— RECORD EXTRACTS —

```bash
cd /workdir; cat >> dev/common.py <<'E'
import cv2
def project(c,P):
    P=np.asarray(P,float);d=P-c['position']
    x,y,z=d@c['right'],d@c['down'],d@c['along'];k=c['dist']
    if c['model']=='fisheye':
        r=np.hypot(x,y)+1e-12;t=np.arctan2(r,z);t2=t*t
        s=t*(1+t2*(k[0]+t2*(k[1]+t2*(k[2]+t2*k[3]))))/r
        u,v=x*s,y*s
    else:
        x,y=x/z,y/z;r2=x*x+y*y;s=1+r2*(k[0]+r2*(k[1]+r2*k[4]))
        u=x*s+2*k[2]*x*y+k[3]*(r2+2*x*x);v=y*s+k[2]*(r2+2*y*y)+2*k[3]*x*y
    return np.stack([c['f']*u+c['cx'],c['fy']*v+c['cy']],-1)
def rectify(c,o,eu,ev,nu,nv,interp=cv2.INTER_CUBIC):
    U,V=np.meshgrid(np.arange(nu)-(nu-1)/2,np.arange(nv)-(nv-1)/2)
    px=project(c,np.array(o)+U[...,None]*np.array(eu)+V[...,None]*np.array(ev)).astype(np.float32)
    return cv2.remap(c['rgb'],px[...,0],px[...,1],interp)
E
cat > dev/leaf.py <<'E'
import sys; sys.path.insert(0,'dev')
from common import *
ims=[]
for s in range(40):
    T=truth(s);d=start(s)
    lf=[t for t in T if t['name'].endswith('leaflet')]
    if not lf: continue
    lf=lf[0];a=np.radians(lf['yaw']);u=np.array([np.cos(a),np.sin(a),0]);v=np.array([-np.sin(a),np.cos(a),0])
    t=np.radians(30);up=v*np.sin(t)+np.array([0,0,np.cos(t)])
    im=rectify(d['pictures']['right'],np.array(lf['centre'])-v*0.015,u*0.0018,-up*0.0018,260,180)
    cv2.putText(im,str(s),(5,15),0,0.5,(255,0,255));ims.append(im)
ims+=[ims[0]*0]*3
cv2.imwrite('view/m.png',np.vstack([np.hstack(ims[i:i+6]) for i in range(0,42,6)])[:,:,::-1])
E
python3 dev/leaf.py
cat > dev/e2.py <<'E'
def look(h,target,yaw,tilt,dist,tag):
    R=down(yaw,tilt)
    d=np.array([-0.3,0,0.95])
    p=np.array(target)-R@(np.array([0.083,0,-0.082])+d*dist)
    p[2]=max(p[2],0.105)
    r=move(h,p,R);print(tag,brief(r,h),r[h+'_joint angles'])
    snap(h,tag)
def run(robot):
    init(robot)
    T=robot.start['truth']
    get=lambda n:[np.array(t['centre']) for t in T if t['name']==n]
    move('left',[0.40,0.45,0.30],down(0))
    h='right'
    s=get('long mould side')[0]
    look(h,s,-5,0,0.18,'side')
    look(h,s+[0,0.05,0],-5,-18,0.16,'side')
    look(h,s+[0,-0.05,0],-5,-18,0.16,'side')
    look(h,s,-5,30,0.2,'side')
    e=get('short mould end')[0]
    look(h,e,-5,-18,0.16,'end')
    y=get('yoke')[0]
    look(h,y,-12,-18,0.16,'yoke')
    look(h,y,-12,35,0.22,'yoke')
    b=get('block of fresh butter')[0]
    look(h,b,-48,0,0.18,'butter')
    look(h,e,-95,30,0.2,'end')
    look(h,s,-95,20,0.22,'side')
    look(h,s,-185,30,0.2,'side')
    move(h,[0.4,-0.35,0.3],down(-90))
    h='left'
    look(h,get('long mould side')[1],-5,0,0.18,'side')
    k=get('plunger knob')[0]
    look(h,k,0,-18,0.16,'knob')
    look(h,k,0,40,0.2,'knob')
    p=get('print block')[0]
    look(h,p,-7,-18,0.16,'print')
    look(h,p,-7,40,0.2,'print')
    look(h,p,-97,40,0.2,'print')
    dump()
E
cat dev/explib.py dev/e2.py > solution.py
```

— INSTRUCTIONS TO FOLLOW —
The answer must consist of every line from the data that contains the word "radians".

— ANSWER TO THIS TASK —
    lf=lf[0];a=np.radians(lf['yaw']);u=np.array([np.cos(a),np.sin(a),0]);v=np.array([-np.sin(a),np.cos(a),0])
    t=np.radians(30);up=v*np.sin(t)+np.array([0,0,np.cos(t)])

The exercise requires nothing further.